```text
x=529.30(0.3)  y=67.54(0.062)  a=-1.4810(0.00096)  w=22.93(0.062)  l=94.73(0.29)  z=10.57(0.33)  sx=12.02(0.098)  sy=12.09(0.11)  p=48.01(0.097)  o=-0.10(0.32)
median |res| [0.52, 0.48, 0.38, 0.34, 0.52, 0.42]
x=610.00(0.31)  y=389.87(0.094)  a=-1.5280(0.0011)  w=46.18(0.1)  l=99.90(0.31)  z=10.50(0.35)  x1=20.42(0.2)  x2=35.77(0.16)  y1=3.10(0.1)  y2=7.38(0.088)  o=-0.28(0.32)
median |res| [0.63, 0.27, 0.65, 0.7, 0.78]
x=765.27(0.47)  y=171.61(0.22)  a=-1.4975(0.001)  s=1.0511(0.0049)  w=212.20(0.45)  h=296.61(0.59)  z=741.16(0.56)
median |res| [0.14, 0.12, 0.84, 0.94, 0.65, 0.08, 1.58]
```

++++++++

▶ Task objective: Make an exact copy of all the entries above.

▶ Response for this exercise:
```text
x=529.30(0.3)  y=67.54(0.062)  a=-1.4810(0.00096)  w=22.93(0.062)  l=94.73(0.29)  z=10.57(0.33)  sx=12.02(0.098)  sy=12.09(0.11)  p=48.01(0.097)  o=-0.10(0.32)
median |res| [0.52, 0.48, 0.38, 0.34, 0.52, 0.42]
x=610.00(0.31)  y=389.87(0.094)  a=-1.5280(0.0011)  w=46.18(0.1)  l=99.90(0.31)  z=10.50(0.35)  x1=20.42(0.2)  x2=35.77(0.16)  y1=3.10(0.1)  y2=7.38(0.088)  o=-0.28(0.32)
median |res| [0.63, 0.27, 0.65, 0.7, 0.78]
x=765.27(0.47)  y=171.61(0.22)  a=-1.4975(0.001)  s=1.0511(0.0049)  w=212.20(0.45)  h=296.61(0.59)  z=741.16(0.56)
median |res| [0.14, 0.12, 0.84, 0.94, 0.65, 0.08, 1.58]
```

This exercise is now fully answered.